Merely looking up the definition of obituary in the dictionary gave me pause:

1. a notice of a death, especially in a newspaper, typically including a brief biography of the deceased person.

Similar words to "obituary" in the dictionary are eulogy (a speech or piece of writing that praises someone or something highly, typically someone who has just died), necrology (an obituary notice, a list of deaths), death notice, and necrologue (a published announcement of a death, usually with a short biography of the dead person).

Alas, I kept this unpleasant task on my to-do list, regardless of how disconcerting the idea of undertaking it was to me. When it finally came up in my rotation, I did an internet search with the words "obituary form". I looked at a few and eventually found something that had most of what I wanted. After some brainstorming with relatives, we were able to cull the form contents to what we thought were the best things to include. Once completed, the blank form was hardly more than a single page long.

Still, I was having trouble getting started for the same reasons as before. Filling out an obituary form for myself and family members still living was the height of "not fun". Additionally, I would have to broach the subject with my parents, and that seemed disturbing as well. "Look what I have here, Mom and Dad! Your death notices, all ready to publish!" No, that was even worse than simply doing it on my own and tactfully asking them questions I needed answers to in order to complete the form. While I was hemming and hawing about setting a date to do this work, it occurred to me that maybe I was going about the process all wrong.
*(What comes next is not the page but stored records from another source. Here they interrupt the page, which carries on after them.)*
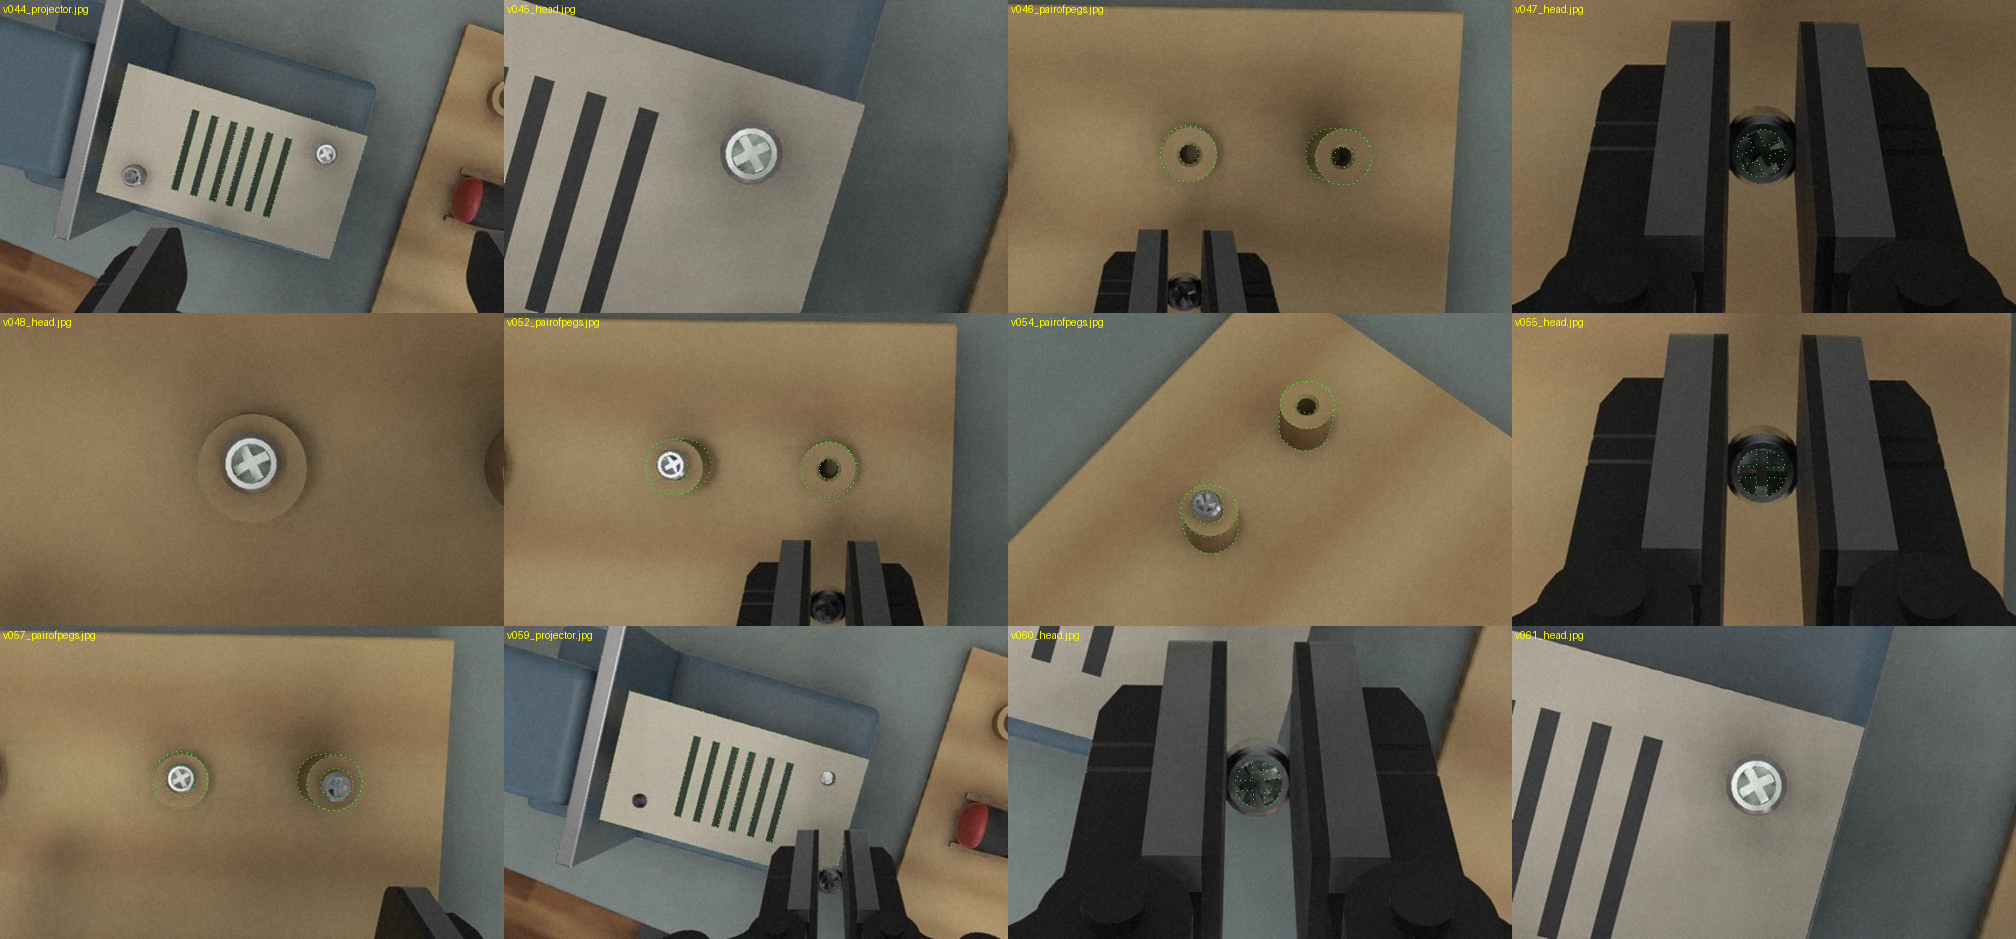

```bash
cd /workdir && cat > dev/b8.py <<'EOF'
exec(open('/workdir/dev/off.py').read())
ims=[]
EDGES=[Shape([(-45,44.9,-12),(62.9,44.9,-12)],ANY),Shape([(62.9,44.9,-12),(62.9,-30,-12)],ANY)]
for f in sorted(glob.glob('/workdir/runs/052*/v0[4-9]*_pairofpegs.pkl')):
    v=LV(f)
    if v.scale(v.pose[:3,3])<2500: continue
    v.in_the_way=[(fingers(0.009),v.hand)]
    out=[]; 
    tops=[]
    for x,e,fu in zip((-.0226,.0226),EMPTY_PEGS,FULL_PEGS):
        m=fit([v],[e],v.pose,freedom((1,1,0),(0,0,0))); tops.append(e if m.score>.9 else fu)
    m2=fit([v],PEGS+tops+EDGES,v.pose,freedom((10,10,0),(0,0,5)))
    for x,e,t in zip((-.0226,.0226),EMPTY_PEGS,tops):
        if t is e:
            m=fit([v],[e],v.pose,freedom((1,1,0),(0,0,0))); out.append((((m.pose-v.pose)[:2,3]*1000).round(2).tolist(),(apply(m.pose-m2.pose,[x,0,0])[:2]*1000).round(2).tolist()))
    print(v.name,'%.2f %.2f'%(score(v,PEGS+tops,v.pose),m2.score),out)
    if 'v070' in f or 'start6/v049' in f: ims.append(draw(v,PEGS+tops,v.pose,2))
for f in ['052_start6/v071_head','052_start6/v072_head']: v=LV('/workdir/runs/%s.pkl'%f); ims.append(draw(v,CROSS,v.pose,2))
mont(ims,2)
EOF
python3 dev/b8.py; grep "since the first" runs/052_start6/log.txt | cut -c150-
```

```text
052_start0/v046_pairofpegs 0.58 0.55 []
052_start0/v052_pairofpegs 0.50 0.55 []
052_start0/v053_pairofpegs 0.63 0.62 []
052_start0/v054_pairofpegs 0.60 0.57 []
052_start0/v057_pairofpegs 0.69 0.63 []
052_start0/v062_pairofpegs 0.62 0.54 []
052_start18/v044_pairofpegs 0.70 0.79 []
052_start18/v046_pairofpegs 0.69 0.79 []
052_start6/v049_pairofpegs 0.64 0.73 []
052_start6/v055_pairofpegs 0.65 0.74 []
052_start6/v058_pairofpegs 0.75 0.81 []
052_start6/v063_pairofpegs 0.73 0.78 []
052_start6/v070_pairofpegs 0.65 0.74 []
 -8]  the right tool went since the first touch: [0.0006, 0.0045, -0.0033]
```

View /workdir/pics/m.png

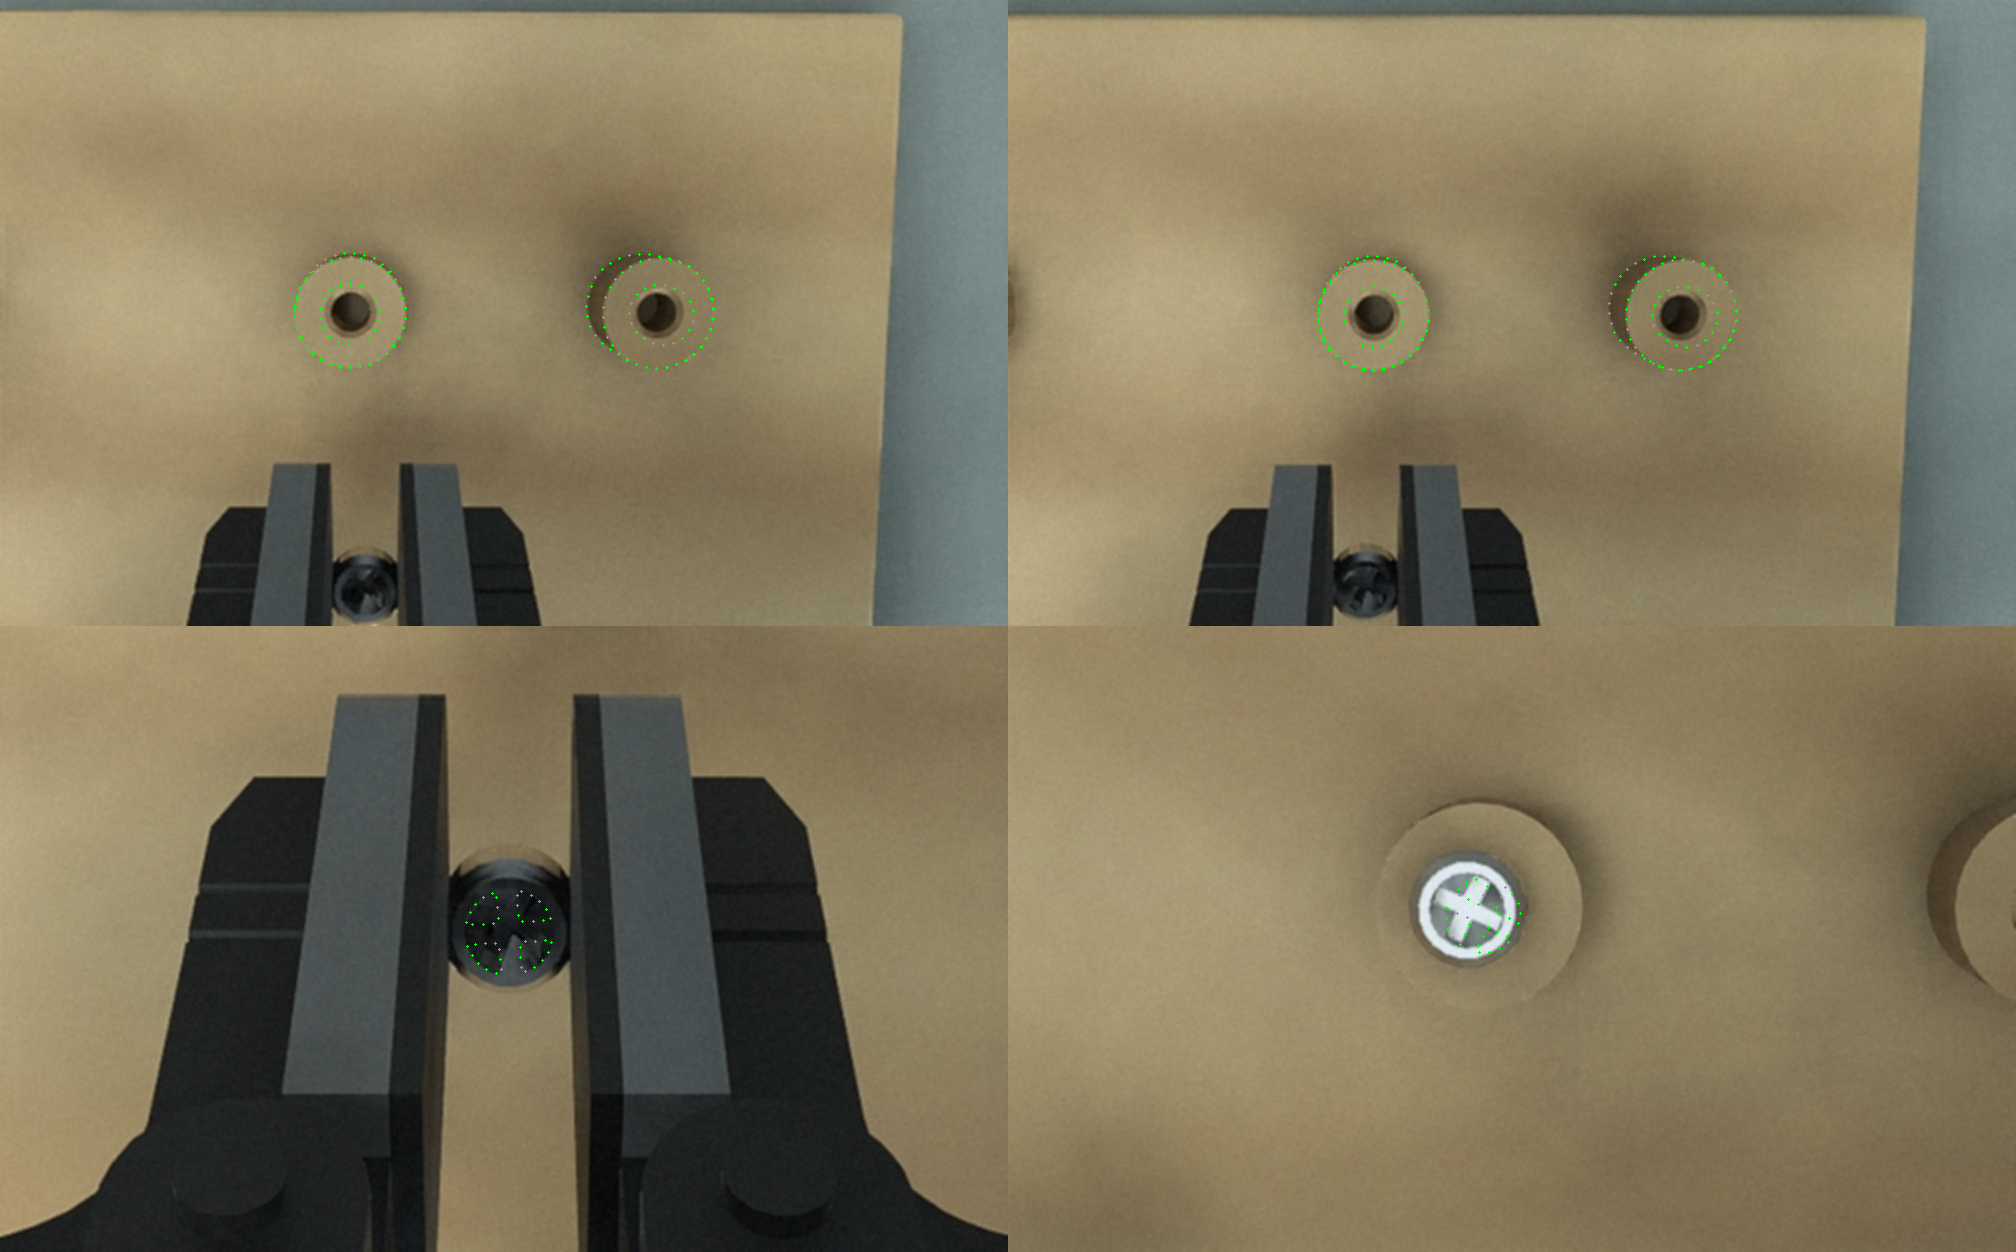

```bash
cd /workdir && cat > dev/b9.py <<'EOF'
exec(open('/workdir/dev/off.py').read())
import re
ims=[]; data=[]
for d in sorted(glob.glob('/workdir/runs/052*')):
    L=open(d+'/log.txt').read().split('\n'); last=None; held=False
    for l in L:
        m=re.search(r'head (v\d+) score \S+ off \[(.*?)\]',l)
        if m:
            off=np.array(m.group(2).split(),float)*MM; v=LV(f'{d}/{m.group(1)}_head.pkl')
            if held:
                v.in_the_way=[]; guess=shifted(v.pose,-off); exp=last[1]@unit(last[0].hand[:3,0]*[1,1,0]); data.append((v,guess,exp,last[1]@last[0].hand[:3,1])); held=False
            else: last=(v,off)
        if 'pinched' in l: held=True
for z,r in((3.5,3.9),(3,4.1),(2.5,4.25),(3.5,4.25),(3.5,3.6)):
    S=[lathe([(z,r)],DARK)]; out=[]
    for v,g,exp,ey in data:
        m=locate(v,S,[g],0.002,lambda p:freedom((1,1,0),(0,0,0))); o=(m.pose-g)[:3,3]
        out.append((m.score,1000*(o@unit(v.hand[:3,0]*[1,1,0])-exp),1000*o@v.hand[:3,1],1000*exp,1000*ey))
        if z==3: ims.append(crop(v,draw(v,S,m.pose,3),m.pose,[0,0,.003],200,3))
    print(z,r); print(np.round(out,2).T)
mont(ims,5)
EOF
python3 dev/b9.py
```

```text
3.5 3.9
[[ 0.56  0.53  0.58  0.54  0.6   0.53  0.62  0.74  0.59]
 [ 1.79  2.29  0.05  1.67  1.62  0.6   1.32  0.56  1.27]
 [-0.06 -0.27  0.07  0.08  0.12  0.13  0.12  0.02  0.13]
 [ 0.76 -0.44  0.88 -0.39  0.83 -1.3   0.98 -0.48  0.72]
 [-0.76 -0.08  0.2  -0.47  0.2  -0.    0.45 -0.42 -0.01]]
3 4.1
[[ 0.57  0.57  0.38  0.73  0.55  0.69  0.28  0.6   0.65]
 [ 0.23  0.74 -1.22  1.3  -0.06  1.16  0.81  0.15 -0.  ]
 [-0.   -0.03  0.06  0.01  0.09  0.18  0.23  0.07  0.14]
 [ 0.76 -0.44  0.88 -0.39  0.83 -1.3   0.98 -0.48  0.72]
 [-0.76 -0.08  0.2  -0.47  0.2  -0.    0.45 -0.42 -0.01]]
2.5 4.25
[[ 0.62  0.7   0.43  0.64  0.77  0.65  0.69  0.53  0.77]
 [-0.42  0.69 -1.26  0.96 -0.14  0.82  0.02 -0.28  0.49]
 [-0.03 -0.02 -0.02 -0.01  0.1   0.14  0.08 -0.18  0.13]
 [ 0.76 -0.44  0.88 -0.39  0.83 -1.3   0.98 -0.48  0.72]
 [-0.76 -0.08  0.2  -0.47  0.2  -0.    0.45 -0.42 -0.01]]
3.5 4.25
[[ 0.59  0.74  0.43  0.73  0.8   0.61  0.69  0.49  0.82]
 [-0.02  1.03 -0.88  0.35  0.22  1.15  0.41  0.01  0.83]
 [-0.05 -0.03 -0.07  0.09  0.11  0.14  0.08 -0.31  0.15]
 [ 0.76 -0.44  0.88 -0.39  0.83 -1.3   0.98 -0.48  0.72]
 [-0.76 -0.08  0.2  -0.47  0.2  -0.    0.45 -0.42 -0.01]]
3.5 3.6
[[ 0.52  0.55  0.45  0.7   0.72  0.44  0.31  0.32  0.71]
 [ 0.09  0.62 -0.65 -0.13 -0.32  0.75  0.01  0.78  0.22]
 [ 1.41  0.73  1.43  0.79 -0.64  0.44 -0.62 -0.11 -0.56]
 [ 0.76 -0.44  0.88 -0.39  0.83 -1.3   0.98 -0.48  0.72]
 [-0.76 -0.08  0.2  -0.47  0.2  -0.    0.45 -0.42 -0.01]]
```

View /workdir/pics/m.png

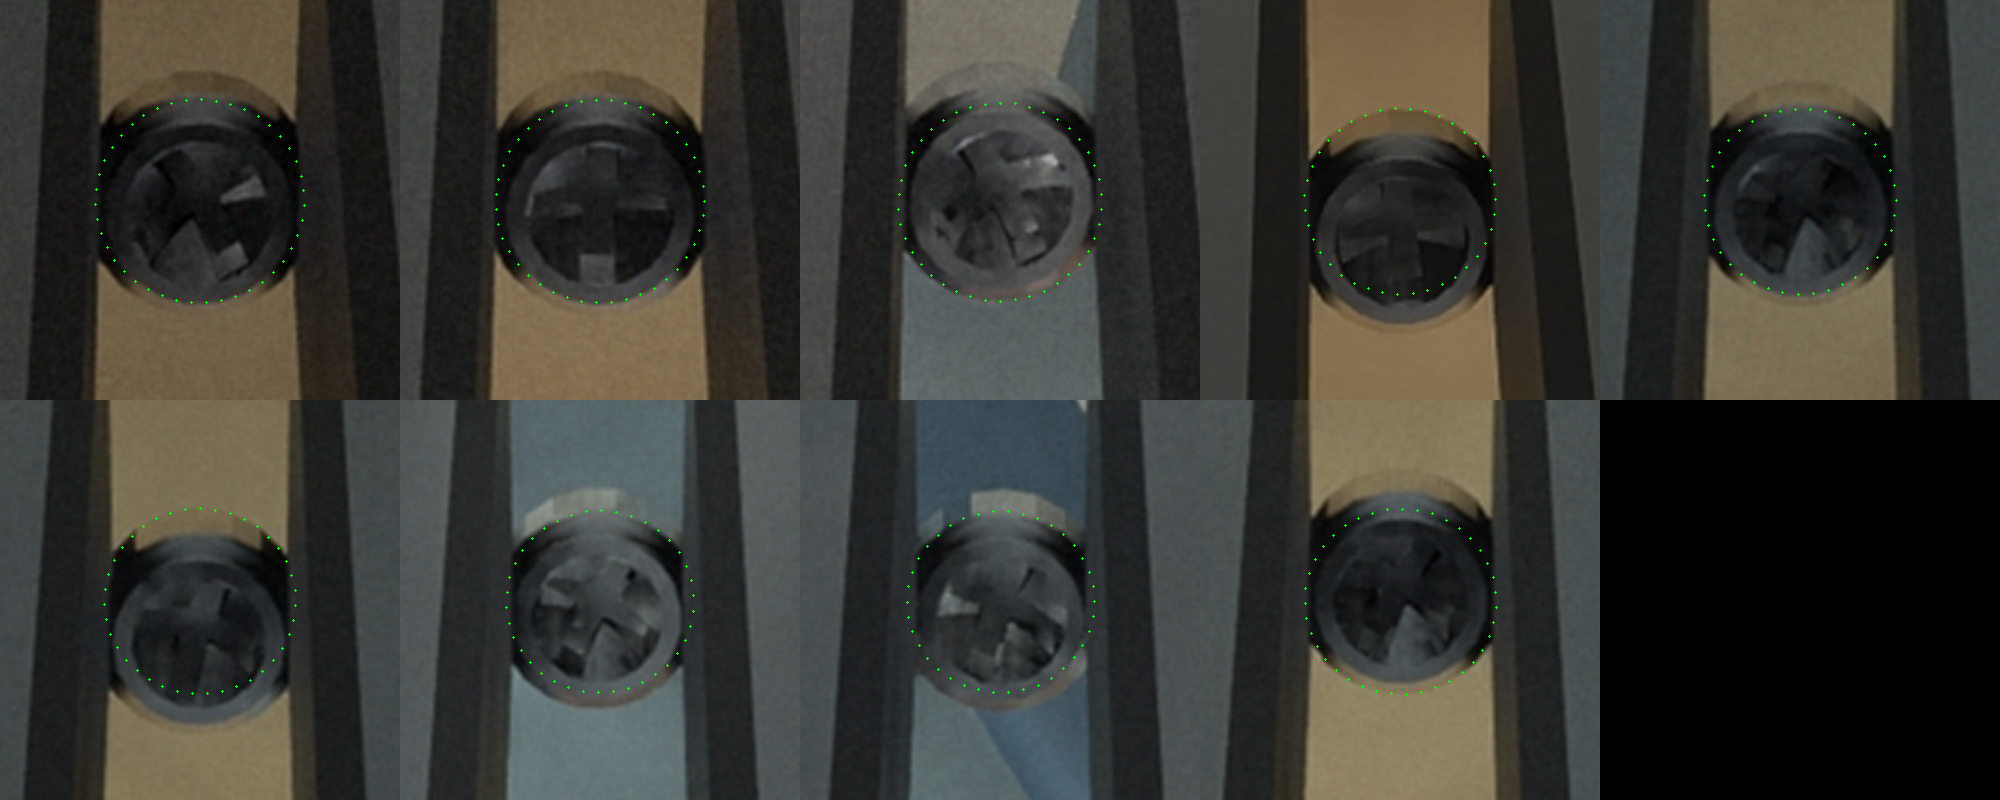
The day came for me to sit down and fill out the form. Instead of labeling each individual's form an "Obituary" or "Death Details", I called it a "Details of Life" form. My perspective immediately changed with the revision that made all the difference. Yes, there was a whole lot of genealogy stuff that did bog me down, though I'd done a lot of work in that regard in years past. None of it was particularly organized, so locating and locking down specifics with accurate information was a bit of a trek. But even that was kind of fun as I learned and re-learned new things about the family.

Additionally, I found reminiscing about the past a lot of fun. I spent most of two days getting the new, compelling "Details of Life" filled in section by section for myself, my husband, and both of my parents. When I talked to my parents, it wasn't concerning the unpalatable things like "surviving family members or those who preceded in death" (those things, including a death date can be added later, when they're needed). We covered specific details about their lives that I'd either been told in the past and forgotten because I hadn't written them down before or that I'd unfathomably just never known about them.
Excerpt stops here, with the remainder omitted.